Arc volcanoes erupt both explosively and effusively, and while effusive eruptions are less hazardous they are more amenable to study. Furthermore, many important physical and chemical processes are common to both styles of activity. As magma ascends the decrease in pressure results in exsolution of volatile constituents, which has the dual effect of increasing melt viscosity and promoting crystal growth. Considerable progress has been made in the past decade in modeling these processes, yet surprisingly little attention has been given to coupling the resultant tractions on the boundary of volcanic conduits to stress and deformation in the surrounding elastic medium. At the same time commonly used volcano deformation models remain highly idealized, and these idealizations are particularly inadequate in the case of erupting volcanoes.

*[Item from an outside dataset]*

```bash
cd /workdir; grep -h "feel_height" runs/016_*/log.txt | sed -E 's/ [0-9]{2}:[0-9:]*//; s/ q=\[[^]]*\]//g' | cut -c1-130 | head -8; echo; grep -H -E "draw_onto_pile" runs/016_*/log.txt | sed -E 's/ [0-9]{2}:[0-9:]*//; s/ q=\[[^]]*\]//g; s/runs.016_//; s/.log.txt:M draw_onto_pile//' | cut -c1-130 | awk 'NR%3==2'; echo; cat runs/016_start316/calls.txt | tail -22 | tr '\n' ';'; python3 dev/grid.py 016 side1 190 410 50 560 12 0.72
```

The goal of the proposed research is to more fully understand the driving forces and associated deformation and seismicity of effusive dome-building eruptions, with particular emphasis on the current eruption at Mount St. Helens. The proposed work involves the development of coupled magma flow and deformation models, and the analysis of both near-conduit and broader scale deformation and seismic data at Mount St. Helens in order to better constrain these models.
The recent and largely unexpected reawakening of Mount St. Helens demonstrates serious limitations in our understanding of the processes that drive volcanic eruptions. The ongoing eruption has raised a number of first-order questions including: How did St. Helens begin erupting with so little precursory activity? Seismicity associated with the current eruption is limited to the upper few kilometers, yet magma is clearly rising from the mid-crust. In contrast, seismic swarms in preceding decades extended from 2 to 9 km depth. Were the earlier swarms associated with magma transport? If not, what other processes could explain the seismicity? What processes control the dramatic transient tilt signals in the near field of the extruding dome at Mt. St. Helens? What constraints do they place on the mechanics of dome extrusion? Following the onset of the eruption PBO and the USGS rushed to deploy GPS instruments on the volcano. If we are to take advantage of improved monitoring data then it is imperative that we begin to consider more realistic deformation sources which take into account the physical properties of magma movement from depth and its effect on the surrounding medium.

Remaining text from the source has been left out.